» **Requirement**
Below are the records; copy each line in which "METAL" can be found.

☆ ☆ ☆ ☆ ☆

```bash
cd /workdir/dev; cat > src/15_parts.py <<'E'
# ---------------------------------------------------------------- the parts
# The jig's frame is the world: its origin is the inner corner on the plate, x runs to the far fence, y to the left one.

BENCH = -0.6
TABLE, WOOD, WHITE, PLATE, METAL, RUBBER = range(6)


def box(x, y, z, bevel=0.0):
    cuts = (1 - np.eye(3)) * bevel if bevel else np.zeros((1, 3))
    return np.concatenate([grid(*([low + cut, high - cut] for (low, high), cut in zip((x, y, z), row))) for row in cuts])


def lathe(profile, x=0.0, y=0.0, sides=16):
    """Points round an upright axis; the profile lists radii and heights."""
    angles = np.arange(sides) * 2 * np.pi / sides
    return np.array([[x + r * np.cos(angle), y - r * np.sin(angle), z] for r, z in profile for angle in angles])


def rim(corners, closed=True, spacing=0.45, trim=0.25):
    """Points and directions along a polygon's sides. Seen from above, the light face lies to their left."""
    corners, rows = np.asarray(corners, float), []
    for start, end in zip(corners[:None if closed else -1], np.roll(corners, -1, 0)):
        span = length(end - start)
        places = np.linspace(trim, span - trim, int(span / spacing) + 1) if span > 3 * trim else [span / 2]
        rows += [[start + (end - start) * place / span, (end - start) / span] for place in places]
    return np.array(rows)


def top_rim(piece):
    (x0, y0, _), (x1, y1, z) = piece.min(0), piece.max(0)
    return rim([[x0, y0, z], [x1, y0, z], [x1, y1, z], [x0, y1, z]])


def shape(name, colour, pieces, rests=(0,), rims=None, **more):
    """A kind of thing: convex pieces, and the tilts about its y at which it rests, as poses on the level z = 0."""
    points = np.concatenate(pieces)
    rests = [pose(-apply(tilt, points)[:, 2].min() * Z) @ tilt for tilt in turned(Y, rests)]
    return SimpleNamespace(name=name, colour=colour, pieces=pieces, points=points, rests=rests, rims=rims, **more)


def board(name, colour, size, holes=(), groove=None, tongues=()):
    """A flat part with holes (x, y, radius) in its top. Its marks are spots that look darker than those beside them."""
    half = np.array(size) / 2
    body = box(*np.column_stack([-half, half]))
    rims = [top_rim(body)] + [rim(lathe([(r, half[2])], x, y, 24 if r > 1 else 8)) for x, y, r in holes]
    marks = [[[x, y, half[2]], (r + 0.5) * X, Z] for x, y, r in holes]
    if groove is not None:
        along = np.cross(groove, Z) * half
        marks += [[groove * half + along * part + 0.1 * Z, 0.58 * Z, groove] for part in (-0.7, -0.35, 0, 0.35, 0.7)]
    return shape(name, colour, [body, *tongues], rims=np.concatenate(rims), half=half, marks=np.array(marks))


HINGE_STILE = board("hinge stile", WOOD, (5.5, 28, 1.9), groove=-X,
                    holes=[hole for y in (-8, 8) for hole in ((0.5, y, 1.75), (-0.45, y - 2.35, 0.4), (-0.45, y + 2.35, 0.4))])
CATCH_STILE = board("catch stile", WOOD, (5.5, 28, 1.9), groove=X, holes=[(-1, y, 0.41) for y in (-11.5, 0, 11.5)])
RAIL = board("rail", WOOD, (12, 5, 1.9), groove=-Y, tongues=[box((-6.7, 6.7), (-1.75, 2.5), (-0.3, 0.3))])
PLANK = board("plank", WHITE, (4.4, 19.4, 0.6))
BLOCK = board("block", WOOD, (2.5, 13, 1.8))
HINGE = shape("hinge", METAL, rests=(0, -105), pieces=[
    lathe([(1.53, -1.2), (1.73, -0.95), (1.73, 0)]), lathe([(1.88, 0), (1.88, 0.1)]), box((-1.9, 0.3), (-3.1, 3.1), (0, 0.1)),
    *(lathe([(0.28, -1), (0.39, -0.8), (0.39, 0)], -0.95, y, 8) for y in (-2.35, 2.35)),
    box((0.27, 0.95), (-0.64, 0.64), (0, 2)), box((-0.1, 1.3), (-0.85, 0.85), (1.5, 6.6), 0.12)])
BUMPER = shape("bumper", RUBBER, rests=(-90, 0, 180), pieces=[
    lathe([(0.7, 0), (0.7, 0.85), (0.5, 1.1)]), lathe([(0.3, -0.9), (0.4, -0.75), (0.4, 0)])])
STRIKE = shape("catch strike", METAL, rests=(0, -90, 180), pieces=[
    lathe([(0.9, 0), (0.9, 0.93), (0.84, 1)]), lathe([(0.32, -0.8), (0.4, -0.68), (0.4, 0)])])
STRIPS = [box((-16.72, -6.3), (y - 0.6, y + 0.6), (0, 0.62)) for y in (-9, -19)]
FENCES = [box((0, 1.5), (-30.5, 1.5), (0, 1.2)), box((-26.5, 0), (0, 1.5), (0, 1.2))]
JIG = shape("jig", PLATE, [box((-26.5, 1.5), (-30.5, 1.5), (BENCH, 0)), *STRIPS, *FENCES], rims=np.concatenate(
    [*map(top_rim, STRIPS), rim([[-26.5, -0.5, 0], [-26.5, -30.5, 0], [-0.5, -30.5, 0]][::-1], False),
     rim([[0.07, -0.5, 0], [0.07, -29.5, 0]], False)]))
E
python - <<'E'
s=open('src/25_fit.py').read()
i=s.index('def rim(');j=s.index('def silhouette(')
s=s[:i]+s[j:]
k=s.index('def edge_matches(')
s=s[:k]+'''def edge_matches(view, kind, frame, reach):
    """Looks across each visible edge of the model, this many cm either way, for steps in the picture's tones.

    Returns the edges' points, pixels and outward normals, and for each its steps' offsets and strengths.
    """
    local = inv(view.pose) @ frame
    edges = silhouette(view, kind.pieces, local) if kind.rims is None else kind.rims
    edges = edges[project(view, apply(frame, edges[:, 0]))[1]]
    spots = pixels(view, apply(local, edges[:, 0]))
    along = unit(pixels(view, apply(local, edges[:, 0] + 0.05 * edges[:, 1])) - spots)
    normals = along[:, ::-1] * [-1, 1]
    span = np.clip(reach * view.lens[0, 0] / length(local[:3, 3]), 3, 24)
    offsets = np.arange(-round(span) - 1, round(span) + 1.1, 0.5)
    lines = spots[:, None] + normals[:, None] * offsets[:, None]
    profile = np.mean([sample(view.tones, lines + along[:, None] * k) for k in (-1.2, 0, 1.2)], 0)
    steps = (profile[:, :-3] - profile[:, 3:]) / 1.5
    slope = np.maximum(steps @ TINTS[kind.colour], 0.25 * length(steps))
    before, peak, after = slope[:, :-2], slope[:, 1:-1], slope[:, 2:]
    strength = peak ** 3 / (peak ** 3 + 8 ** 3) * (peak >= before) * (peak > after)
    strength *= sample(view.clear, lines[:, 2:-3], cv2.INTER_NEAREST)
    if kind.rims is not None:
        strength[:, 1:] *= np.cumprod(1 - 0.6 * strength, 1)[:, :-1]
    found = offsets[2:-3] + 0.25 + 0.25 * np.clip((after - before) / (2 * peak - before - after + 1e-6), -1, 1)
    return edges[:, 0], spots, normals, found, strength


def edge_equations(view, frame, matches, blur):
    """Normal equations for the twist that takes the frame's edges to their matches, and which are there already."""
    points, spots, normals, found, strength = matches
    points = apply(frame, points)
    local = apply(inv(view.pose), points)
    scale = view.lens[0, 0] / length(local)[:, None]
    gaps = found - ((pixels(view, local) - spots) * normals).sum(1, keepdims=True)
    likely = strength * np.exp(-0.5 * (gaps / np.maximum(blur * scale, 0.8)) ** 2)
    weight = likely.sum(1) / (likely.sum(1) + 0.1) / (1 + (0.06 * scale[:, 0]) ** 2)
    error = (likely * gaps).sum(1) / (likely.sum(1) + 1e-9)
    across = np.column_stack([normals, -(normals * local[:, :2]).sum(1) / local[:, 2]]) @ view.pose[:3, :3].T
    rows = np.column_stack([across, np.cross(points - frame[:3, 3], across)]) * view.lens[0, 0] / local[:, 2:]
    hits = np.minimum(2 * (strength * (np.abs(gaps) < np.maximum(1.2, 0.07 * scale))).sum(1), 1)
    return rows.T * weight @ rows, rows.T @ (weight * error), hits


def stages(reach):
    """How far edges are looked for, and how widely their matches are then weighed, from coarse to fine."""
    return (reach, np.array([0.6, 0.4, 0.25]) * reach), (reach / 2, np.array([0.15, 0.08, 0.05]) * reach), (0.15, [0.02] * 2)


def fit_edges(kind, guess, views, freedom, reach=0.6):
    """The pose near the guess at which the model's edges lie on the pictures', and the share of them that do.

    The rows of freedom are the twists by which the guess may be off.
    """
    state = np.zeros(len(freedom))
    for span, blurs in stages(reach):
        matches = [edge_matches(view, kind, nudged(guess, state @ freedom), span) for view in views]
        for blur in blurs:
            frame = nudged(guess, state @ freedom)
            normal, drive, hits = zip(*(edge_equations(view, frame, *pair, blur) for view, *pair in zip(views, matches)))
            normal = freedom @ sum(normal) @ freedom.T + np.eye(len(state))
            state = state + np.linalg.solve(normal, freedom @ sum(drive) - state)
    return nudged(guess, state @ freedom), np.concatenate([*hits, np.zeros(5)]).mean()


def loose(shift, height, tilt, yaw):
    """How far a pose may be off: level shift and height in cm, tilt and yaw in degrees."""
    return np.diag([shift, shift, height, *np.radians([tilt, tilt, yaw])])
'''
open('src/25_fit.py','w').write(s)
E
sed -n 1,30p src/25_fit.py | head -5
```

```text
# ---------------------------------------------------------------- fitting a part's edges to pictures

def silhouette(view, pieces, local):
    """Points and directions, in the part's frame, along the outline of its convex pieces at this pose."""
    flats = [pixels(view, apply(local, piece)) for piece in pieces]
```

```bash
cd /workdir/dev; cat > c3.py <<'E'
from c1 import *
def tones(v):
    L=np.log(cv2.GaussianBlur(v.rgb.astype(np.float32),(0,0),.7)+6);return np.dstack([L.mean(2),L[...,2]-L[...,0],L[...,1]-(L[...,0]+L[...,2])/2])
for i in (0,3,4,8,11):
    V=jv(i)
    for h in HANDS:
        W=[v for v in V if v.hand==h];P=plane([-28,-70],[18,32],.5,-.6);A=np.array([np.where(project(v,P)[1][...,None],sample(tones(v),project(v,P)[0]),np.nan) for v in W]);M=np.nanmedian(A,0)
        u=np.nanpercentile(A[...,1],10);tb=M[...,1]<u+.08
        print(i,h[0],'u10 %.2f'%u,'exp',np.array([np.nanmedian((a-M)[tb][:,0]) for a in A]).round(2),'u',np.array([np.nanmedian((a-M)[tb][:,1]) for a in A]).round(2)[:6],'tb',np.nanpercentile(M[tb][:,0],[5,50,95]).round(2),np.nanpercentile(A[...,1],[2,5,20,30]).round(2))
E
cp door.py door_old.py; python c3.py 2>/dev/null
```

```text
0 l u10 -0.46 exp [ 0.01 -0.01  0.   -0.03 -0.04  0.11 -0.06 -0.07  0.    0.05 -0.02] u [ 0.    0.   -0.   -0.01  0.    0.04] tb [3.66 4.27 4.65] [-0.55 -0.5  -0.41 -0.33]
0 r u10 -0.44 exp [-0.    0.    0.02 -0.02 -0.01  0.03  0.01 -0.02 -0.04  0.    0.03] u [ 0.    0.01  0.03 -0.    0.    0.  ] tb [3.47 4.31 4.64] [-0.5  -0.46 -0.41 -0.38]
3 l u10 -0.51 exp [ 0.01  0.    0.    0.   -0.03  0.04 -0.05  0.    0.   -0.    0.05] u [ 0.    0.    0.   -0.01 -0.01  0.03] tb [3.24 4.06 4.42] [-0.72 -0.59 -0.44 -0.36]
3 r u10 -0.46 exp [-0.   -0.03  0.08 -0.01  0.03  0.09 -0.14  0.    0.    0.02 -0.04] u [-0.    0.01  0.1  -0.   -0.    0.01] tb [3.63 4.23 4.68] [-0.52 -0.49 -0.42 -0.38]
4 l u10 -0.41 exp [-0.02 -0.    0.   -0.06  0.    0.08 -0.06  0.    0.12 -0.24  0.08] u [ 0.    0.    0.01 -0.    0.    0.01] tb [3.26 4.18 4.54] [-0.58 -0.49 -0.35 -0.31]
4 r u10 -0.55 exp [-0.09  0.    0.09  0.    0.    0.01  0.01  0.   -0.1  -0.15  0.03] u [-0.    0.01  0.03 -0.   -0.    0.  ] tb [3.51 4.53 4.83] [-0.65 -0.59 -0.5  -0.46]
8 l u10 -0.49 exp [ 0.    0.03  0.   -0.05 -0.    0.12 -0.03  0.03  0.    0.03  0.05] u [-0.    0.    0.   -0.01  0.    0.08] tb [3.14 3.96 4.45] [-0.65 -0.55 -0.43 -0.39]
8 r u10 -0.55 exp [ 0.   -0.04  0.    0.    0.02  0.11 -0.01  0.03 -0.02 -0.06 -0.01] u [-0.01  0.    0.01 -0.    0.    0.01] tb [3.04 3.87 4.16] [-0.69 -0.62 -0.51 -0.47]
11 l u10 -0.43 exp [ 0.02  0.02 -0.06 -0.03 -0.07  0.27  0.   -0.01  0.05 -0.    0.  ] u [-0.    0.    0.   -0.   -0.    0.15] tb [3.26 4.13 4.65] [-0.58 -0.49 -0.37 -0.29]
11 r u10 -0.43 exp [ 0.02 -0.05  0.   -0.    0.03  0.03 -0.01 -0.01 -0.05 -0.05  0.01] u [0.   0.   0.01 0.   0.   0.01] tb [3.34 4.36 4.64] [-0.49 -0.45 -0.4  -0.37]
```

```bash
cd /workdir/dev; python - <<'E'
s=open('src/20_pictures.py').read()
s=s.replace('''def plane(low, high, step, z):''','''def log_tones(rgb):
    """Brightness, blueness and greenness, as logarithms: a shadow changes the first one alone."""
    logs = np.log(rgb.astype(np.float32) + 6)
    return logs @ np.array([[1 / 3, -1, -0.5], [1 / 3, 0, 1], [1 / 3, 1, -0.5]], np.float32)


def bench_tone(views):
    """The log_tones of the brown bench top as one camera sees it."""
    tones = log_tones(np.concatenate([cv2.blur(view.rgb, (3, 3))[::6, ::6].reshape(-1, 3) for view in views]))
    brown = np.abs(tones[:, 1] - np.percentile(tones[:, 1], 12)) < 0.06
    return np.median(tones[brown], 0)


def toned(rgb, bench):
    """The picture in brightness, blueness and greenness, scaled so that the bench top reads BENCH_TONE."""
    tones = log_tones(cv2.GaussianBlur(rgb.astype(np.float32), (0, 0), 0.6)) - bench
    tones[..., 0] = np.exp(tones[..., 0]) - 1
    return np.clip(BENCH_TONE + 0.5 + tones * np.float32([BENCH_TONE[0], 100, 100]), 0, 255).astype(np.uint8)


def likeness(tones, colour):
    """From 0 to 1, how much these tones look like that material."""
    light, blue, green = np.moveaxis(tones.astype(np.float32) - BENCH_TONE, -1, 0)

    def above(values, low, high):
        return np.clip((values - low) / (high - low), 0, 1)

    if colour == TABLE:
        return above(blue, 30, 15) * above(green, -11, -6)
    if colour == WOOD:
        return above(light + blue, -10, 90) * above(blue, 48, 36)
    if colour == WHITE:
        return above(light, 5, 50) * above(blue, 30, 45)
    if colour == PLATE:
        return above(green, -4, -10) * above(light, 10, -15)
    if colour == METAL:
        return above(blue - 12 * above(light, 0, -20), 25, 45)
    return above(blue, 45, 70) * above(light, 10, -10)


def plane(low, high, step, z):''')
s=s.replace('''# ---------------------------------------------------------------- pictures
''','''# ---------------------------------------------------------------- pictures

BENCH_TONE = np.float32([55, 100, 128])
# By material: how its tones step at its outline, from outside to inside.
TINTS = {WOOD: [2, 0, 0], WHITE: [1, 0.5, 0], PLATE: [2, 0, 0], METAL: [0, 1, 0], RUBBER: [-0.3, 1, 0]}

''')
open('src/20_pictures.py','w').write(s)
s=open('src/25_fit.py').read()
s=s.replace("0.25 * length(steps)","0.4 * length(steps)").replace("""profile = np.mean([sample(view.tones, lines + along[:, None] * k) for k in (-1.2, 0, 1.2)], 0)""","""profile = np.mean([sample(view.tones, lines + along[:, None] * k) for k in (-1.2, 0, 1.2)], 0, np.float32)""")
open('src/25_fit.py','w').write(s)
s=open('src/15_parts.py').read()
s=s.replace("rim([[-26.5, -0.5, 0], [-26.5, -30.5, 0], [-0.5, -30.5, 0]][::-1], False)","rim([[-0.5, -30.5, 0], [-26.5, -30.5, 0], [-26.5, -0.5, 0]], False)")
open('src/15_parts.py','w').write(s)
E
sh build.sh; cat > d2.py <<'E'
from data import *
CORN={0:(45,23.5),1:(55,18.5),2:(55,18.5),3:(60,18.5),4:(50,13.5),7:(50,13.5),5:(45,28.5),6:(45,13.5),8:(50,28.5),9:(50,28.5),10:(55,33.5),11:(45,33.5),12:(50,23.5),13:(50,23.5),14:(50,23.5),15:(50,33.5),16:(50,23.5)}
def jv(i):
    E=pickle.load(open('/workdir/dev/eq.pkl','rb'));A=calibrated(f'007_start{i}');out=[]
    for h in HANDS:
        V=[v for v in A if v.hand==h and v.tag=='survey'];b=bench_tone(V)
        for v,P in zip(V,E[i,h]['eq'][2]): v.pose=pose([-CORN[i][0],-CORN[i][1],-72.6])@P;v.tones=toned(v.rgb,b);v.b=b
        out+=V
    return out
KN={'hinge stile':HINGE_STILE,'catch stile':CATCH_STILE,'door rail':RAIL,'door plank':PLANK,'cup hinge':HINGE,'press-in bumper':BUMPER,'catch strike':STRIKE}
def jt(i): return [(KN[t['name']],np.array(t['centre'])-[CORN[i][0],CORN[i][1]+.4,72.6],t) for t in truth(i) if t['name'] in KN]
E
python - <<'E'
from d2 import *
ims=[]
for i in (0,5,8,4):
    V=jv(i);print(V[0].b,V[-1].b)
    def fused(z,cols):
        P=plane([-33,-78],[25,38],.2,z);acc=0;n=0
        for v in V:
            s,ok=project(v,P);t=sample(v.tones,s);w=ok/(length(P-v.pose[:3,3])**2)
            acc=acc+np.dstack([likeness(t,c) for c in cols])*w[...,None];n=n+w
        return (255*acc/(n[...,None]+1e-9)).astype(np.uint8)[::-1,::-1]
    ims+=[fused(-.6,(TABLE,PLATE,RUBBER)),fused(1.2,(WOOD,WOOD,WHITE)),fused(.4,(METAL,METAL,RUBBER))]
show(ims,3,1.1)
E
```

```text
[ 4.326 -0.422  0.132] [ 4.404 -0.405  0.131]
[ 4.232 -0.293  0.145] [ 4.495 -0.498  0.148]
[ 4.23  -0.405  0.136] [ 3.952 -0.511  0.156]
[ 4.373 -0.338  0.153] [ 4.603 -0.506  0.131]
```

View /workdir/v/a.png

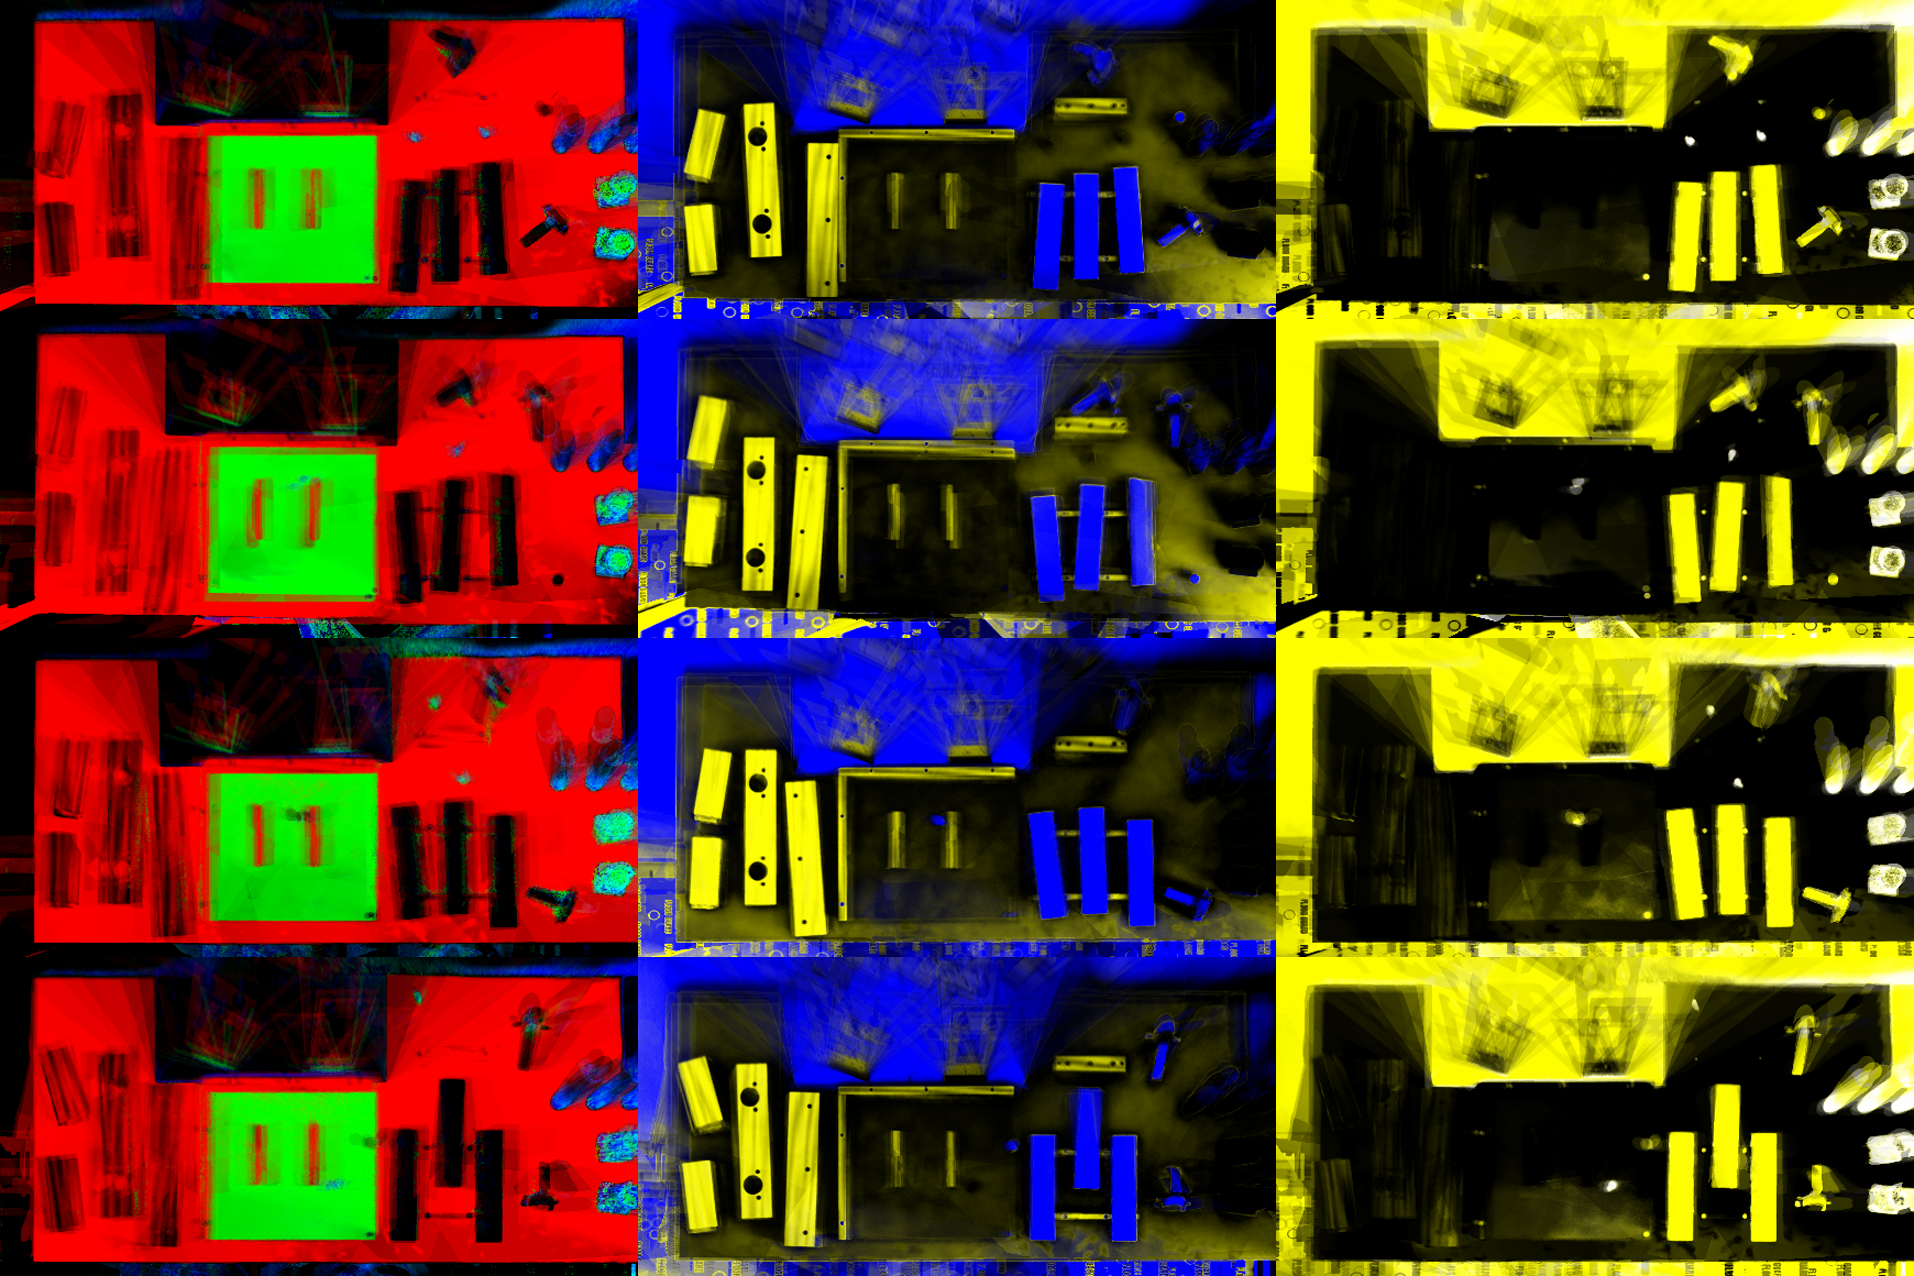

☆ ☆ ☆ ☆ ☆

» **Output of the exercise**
TABLE, WOOD, WHITE, PLATE, METAL, RUBBER = range(6)
HINGE = shape("hinge", METAL, rests=(0, -105), pieces=[
STRIKE = shape("catch strike", METAL, rests=(0, -90, 180), pieces=[
    if colour == METAL:
TINTS = {WOOD: [2, 0, 0], WHITE: [1, 0.5, 0], PLATE: [2, 0, 0], METAL: [0, 1, 0], RUBBER: [-0.3, 1, 0]}
    ims+=[fused(-.6,(TABLE,PLATE,RUBBER)),fused(1.2,(WOOD,WOOD,WHITE)),fused(.4,(METAL,METAL,RUBBER))]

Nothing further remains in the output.